Anantharaman Vivek, Balaji S, Aravind L
National Center for Biotechnology Information, National Library of Medicine, National Institutes of Health, Bethesda, MD 20894, USA.
Biol Direct. 2006 Sep 5;1:25. doi: 10.1186/1745-6150-1-25.
The mechanism by which the signals are transmitted between receptor and effector domains in multi-domain signaling proteins is poorly understood.

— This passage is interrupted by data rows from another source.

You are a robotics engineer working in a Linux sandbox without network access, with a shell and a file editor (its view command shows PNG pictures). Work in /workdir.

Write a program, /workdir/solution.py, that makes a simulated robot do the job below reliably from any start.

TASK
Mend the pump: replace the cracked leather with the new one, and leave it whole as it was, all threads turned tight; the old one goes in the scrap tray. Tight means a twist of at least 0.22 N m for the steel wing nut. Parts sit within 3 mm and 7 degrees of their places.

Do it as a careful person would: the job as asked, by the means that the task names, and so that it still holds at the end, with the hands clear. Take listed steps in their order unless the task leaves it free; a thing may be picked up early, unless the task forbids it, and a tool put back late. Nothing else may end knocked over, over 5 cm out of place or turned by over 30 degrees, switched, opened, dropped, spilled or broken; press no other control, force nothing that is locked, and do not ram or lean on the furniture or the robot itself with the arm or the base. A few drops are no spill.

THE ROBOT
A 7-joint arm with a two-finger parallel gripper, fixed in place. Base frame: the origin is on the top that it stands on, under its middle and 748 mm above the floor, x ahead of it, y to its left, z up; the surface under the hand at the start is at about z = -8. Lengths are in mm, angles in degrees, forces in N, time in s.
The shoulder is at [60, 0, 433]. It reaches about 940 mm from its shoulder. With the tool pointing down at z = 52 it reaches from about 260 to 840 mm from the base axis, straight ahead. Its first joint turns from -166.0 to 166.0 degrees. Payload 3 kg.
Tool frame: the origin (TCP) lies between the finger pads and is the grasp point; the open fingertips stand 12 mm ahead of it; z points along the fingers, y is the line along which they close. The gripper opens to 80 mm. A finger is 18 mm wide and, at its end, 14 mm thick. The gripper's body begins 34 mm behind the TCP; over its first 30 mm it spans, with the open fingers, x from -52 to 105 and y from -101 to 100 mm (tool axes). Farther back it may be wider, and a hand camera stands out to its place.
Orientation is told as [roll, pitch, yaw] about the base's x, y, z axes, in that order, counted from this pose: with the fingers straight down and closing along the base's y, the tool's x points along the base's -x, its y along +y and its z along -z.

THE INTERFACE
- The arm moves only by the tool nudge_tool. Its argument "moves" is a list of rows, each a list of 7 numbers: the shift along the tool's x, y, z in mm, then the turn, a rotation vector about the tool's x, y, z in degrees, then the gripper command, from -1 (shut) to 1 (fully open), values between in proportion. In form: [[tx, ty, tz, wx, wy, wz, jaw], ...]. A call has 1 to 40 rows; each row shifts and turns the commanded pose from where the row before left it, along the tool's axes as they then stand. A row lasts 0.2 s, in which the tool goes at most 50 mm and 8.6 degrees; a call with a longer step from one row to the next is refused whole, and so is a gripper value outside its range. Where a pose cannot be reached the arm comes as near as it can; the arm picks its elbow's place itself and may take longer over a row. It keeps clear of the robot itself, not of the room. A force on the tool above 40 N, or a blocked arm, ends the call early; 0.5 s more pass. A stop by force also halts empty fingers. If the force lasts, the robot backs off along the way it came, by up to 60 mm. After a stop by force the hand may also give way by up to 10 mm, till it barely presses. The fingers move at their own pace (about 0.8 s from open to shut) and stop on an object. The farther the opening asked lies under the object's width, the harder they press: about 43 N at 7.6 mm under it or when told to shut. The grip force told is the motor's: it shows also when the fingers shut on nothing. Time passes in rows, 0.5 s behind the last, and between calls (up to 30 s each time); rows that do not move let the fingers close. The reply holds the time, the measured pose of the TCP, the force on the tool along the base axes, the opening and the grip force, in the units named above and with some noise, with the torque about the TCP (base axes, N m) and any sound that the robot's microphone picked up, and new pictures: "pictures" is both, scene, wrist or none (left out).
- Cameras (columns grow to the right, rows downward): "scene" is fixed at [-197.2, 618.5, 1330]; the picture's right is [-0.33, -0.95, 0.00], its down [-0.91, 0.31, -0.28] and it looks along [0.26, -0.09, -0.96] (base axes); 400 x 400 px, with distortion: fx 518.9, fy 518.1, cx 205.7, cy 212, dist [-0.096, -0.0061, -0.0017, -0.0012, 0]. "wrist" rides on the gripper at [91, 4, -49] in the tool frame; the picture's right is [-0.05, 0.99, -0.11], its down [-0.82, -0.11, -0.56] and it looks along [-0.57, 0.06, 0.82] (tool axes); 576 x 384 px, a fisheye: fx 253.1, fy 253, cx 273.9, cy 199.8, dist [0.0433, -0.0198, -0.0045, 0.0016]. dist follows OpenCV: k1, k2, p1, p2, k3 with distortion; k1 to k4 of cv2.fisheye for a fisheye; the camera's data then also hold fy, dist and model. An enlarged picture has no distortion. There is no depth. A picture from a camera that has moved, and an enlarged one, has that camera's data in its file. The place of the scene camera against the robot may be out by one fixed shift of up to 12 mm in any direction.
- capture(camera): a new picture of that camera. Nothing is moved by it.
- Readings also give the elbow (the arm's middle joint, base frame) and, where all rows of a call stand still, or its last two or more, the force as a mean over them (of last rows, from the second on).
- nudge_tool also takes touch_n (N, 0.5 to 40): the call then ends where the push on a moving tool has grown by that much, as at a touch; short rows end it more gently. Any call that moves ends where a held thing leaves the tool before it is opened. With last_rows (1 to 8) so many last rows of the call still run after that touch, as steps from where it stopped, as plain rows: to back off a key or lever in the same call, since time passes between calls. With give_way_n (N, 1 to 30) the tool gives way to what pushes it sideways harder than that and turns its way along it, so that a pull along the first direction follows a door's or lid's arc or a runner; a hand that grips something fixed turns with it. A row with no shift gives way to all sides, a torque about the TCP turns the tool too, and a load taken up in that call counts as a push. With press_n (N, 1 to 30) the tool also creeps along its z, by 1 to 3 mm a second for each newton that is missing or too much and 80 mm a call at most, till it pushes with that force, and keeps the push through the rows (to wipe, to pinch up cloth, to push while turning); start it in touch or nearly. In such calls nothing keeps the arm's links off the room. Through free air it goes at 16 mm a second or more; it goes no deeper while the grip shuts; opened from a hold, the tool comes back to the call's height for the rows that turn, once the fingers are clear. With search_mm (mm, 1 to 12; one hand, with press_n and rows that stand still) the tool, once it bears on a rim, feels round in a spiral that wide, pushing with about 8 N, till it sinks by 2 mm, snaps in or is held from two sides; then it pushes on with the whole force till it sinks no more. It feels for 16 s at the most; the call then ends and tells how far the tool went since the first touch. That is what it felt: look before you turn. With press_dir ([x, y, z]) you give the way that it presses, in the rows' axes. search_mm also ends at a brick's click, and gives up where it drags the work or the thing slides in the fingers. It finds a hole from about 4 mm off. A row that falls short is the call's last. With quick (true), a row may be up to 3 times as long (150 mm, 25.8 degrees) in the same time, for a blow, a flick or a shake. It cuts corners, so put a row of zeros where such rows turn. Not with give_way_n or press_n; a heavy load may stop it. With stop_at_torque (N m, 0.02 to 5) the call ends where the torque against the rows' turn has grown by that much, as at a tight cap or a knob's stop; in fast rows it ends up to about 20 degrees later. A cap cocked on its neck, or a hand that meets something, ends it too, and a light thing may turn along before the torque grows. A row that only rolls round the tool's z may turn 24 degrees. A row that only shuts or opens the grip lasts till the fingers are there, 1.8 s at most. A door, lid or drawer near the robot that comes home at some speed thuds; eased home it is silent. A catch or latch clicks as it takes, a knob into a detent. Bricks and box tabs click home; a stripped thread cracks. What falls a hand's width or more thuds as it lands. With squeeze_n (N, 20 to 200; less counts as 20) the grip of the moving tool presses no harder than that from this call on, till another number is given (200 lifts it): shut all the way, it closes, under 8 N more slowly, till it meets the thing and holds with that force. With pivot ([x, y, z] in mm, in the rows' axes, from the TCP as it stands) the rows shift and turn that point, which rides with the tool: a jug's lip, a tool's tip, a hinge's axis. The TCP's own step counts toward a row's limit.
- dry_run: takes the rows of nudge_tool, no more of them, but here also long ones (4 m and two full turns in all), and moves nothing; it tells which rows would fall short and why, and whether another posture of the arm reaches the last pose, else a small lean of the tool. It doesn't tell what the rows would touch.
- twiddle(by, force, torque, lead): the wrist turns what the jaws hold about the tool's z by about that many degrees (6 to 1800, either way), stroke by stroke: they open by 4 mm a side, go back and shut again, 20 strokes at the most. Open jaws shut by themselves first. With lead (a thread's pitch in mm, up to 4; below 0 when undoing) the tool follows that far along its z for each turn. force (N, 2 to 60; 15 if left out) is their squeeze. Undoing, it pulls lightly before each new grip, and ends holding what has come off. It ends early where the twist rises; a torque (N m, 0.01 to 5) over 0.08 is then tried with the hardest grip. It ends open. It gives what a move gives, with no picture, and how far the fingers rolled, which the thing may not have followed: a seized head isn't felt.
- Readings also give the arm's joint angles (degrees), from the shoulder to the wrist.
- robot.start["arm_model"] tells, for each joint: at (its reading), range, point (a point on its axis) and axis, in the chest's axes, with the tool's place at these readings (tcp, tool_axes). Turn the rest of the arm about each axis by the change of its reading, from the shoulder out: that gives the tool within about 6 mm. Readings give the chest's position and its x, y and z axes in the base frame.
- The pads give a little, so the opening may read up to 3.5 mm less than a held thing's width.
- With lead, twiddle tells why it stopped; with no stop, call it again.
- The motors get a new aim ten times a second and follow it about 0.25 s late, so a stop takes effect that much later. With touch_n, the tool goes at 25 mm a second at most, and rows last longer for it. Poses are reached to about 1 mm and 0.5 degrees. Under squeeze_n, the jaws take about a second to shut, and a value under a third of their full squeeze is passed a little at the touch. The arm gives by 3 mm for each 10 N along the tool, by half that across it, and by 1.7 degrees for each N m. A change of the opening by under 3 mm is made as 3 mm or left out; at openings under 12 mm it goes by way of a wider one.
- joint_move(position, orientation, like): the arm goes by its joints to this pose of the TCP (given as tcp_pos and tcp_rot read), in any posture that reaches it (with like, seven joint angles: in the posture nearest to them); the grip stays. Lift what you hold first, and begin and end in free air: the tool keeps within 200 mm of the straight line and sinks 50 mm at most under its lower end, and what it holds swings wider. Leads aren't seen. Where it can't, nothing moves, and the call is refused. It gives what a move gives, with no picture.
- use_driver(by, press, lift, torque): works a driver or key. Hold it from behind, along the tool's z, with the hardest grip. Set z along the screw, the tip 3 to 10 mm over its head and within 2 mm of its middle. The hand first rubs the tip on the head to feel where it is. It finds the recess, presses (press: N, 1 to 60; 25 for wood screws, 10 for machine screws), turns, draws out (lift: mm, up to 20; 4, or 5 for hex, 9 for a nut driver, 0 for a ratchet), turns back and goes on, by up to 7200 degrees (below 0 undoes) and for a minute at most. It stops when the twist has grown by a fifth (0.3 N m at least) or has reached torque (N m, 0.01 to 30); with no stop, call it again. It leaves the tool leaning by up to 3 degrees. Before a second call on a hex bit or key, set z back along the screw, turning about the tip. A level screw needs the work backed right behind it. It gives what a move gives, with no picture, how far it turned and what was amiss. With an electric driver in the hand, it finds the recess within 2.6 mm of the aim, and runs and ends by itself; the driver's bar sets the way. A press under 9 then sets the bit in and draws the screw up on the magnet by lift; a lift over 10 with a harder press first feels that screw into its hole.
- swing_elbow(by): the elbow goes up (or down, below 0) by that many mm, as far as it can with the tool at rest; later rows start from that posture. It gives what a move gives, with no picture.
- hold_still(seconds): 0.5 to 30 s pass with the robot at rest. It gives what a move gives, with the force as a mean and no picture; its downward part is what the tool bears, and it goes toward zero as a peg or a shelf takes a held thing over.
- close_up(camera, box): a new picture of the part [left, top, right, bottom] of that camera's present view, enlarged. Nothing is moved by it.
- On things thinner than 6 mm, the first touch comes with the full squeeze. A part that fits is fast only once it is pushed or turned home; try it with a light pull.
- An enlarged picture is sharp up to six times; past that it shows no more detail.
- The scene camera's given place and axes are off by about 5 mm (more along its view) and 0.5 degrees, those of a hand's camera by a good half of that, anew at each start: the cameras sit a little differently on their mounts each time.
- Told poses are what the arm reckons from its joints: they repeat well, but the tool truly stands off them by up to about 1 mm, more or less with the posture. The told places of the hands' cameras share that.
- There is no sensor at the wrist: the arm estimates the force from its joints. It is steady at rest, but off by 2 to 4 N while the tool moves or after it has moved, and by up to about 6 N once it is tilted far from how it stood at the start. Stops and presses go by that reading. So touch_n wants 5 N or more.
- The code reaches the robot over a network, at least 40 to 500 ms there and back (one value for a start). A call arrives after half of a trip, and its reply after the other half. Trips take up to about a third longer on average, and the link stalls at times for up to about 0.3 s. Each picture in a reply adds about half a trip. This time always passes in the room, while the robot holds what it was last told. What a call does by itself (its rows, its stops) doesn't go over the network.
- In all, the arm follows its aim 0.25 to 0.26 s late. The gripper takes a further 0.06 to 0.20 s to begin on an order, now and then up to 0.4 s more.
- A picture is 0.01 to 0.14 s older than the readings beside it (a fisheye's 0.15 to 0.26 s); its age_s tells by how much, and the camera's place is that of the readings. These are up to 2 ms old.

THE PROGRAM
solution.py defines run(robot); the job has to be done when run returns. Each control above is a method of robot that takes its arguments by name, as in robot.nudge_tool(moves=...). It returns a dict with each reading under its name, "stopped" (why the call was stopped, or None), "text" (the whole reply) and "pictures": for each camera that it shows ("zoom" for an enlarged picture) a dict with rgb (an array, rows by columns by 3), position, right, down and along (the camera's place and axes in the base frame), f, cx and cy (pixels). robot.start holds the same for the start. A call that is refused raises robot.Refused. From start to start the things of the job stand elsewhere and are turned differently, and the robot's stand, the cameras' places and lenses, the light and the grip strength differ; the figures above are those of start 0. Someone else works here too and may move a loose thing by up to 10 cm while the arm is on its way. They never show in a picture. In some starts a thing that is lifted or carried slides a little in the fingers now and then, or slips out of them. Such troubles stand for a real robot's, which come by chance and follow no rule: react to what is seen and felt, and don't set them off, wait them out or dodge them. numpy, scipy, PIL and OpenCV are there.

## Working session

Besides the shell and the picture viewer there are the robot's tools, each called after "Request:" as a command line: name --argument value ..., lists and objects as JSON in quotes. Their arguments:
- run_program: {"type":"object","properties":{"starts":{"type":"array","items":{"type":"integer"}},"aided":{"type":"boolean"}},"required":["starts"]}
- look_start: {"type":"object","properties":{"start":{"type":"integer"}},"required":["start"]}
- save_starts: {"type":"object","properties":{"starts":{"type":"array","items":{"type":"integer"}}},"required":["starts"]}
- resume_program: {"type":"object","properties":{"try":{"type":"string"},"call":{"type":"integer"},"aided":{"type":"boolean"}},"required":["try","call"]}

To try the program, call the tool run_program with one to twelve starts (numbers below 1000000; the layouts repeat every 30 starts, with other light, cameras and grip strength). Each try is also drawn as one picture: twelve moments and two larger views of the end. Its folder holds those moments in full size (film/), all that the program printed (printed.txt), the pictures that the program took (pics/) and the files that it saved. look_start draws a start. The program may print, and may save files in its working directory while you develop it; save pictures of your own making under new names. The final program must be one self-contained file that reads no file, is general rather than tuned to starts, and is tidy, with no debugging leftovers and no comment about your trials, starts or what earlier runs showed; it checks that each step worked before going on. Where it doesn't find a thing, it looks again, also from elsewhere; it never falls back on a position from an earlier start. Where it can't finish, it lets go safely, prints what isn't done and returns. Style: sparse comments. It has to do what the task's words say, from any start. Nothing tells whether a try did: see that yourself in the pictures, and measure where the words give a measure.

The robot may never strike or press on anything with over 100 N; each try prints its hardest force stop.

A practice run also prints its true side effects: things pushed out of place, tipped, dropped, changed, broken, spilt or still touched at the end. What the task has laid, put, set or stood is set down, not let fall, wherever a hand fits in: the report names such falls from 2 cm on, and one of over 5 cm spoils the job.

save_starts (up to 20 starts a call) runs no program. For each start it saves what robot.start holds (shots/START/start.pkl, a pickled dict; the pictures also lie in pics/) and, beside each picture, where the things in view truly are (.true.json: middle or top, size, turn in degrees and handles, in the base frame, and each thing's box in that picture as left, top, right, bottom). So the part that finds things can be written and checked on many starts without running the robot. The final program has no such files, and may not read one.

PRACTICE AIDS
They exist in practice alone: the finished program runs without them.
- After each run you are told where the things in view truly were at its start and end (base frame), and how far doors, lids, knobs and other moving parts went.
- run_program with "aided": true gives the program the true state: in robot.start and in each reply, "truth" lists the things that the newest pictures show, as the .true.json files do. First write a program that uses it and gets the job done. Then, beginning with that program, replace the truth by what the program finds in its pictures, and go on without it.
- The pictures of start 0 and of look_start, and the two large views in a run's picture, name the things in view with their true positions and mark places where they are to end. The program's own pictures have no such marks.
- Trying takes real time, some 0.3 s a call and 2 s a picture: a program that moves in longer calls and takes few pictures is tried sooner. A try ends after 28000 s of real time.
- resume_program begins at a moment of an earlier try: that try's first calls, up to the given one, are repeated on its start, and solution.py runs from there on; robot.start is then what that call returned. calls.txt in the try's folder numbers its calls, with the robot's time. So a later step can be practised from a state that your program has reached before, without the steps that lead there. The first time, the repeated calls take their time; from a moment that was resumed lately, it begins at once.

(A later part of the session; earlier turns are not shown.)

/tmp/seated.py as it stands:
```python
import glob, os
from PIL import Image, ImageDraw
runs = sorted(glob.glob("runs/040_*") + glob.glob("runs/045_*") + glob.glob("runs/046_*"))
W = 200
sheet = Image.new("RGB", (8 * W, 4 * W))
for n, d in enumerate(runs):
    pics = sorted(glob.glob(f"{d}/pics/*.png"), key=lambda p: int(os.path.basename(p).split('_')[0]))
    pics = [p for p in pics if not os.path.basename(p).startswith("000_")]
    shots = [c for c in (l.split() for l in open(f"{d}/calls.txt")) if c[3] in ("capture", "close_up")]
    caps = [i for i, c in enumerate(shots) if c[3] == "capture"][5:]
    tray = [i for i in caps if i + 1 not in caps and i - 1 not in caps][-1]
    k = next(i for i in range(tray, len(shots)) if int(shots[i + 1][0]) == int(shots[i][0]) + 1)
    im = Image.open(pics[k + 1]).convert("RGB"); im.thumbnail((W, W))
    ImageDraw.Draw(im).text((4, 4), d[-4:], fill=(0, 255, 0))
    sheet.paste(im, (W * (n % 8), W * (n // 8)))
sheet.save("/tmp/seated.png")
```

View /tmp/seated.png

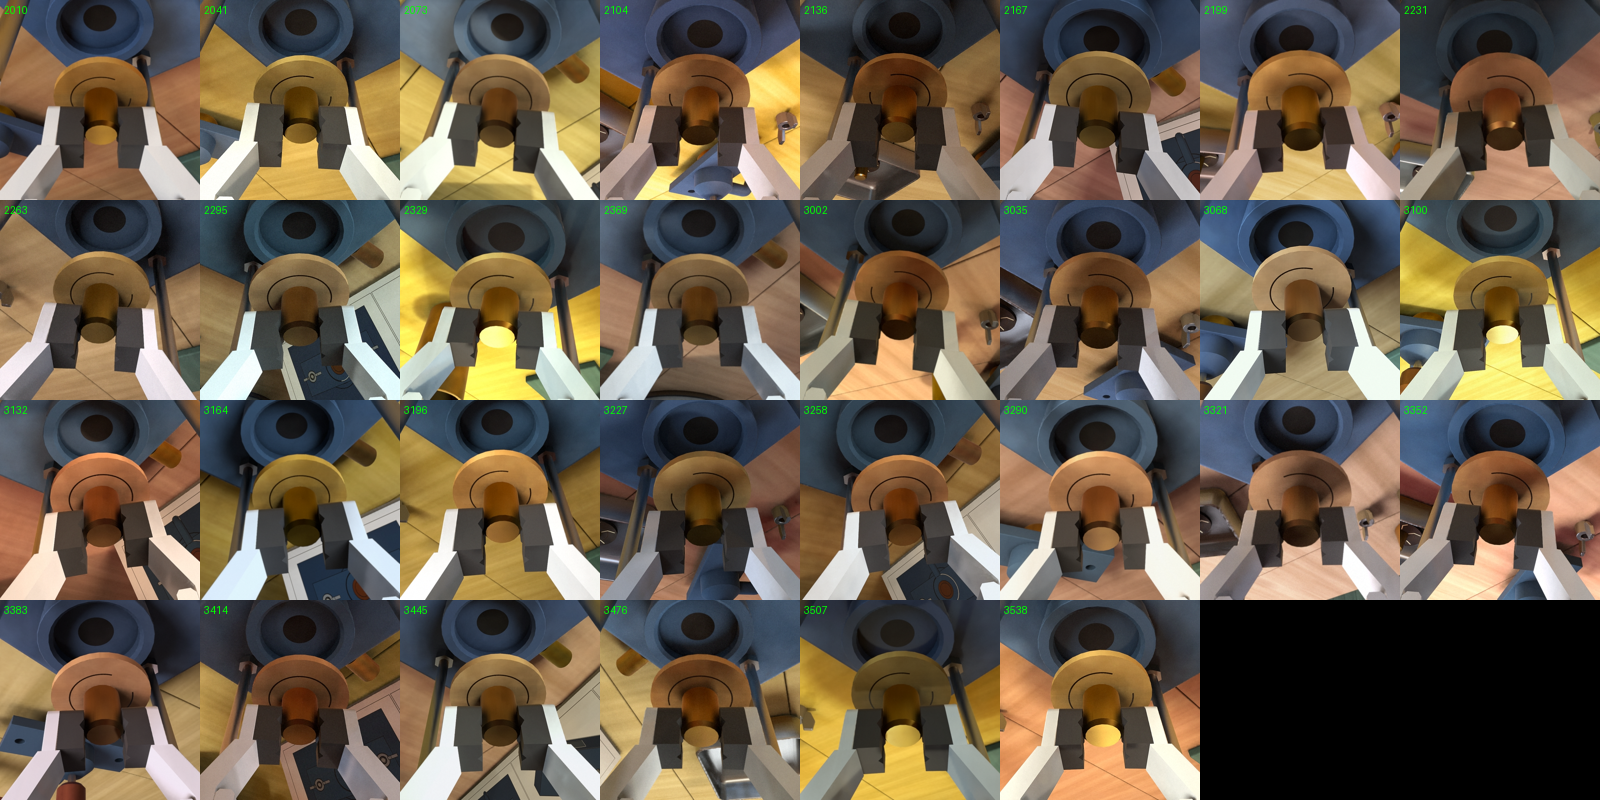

Using sensitive sequence analysis methods we identify a conserved helical segment of around 40 residues in a wide range of signaling proteins, including numerous sensor histidine kinases such as Sln1p, and receptor guanylyl cyclases such as the atrial natriuretic peptide receptor and nitric oxide receptors. We term this helical segment the signaling (S)-helix and present evidence that it forms a novel parallel coiled-coil element, distinct from previously known helical segments in signaling proteins, such as the Dimerization-Histidine phosphotransfer module of histidine kinases, the intra-cellular domains of the chemotaxis receptors, inter-GAF domain helical linkers and the alpha-helical HAMP module. Analysis of domain architectures allowed us to reconstruct the domain-neighborhood graph for the S-helix, which showed that the S-helix almost always occurs between two signaling domains. Several striking patterns in the domain neighborhood of the S-helix also became evident from the graph. It most often separates diverse N-terminal sensory domains from various C-terminal catalytic signaling domains such as histidine kinases, cNMP cyclase, PP2C phosphatases, NtrC-like AAA+ ATPases and diguanylate cyclases. It might also occur between two sensory domains such as PAS domains and occasionally between a DNA-binding HTH domain and a sensory domain. The sequence conservation pattern of the S-helix revealed the presence of a unique constellation of polar residues in the dimer-interface positions within the central heptad of the coiled-coil formed by the S-helix.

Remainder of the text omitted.